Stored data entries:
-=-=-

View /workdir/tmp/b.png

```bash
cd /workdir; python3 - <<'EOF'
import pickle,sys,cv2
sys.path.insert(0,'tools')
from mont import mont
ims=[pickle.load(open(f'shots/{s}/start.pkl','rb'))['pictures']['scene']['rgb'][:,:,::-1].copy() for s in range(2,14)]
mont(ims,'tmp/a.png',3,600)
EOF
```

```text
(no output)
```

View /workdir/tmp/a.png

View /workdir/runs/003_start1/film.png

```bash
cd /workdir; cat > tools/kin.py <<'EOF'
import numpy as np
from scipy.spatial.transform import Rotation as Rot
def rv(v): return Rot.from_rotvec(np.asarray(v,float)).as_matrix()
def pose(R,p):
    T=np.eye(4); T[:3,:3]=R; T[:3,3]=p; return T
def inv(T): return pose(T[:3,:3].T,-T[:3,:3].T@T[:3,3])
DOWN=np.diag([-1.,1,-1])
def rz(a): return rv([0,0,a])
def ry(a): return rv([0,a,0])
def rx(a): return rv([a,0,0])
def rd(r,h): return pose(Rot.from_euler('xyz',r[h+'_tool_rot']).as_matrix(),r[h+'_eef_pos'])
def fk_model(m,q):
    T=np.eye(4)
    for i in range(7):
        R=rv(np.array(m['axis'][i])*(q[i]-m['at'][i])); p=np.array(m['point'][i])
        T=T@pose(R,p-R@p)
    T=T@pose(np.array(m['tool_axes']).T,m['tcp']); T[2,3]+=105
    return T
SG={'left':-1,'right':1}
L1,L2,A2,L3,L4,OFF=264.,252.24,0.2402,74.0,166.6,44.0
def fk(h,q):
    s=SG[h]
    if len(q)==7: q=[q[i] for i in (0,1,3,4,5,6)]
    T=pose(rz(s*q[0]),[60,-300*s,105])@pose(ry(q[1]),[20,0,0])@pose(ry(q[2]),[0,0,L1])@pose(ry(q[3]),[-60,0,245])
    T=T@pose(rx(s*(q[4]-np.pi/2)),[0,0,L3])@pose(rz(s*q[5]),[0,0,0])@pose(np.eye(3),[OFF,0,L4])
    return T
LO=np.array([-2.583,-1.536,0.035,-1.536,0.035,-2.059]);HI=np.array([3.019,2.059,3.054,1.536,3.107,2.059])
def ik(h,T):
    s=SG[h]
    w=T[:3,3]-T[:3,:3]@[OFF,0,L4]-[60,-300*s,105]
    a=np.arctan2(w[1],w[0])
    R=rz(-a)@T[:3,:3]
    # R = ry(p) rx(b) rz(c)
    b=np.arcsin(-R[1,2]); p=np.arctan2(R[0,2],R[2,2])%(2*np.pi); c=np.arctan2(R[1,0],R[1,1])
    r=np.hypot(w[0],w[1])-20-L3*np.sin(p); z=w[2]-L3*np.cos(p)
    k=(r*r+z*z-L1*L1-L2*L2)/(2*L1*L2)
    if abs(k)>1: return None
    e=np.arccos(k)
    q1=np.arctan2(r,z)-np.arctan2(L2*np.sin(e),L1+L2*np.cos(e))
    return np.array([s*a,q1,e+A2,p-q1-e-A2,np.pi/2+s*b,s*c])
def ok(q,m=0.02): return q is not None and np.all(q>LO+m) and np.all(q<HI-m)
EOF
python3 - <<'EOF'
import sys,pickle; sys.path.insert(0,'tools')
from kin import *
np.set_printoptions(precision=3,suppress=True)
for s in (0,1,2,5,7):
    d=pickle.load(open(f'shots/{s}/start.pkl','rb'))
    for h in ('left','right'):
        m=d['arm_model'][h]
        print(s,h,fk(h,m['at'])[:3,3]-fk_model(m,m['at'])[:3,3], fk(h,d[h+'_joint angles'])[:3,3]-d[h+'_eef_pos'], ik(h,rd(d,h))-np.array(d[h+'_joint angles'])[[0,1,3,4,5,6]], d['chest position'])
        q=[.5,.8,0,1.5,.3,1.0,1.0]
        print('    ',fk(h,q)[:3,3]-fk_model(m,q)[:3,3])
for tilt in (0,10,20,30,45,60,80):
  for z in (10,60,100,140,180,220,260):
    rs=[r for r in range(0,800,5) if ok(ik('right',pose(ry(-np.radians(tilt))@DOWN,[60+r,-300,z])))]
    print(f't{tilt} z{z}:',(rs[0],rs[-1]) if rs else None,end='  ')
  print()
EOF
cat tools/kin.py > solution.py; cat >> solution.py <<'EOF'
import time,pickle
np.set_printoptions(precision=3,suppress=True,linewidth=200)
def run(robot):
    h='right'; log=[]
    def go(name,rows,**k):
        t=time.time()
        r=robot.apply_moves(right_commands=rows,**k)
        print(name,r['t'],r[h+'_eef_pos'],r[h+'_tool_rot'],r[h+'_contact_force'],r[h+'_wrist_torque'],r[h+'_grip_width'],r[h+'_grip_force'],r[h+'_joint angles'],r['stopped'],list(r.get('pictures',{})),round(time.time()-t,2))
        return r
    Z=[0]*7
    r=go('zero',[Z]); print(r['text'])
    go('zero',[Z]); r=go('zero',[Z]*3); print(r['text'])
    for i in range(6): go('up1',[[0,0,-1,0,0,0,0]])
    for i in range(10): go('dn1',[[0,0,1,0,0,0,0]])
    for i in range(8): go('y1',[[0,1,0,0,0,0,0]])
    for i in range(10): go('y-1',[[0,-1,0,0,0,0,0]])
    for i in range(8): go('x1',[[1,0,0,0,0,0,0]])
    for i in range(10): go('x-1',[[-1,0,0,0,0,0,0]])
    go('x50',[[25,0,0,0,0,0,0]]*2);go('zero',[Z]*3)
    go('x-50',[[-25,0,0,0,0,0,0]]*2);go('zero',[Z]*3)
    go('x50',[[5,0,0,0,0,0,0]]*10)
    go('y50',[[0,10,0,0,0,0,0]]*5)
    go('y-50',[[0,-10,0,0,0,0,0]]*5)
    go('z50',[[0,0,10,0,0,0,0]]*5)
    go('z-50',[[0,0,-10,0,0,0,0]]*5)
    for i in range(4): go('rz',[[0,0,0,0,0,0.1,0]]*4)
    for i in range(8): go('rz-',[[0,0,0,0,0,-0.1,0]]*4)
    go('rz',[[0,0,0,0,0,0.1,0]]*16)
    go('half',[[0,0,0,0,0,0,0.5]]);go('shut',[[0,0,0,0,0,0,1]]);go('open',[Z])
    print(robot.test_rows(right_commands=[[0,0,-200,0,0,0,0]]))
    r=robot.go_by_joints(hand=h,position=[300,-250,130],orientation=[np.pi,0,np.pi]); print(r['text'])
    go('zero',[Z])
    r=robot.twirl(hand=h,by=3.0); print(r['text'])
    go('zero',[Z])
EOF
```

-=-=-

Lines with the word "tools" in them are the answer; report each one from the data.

sys.path.insert(0,'tools')
cd /workdir; cat > tools/kin.py <<'EOF'
import sys,pickle; sys.path.insert(0,'tools')
cat tools/kin.py > solution.py; cat >> solution.py <<'EOF'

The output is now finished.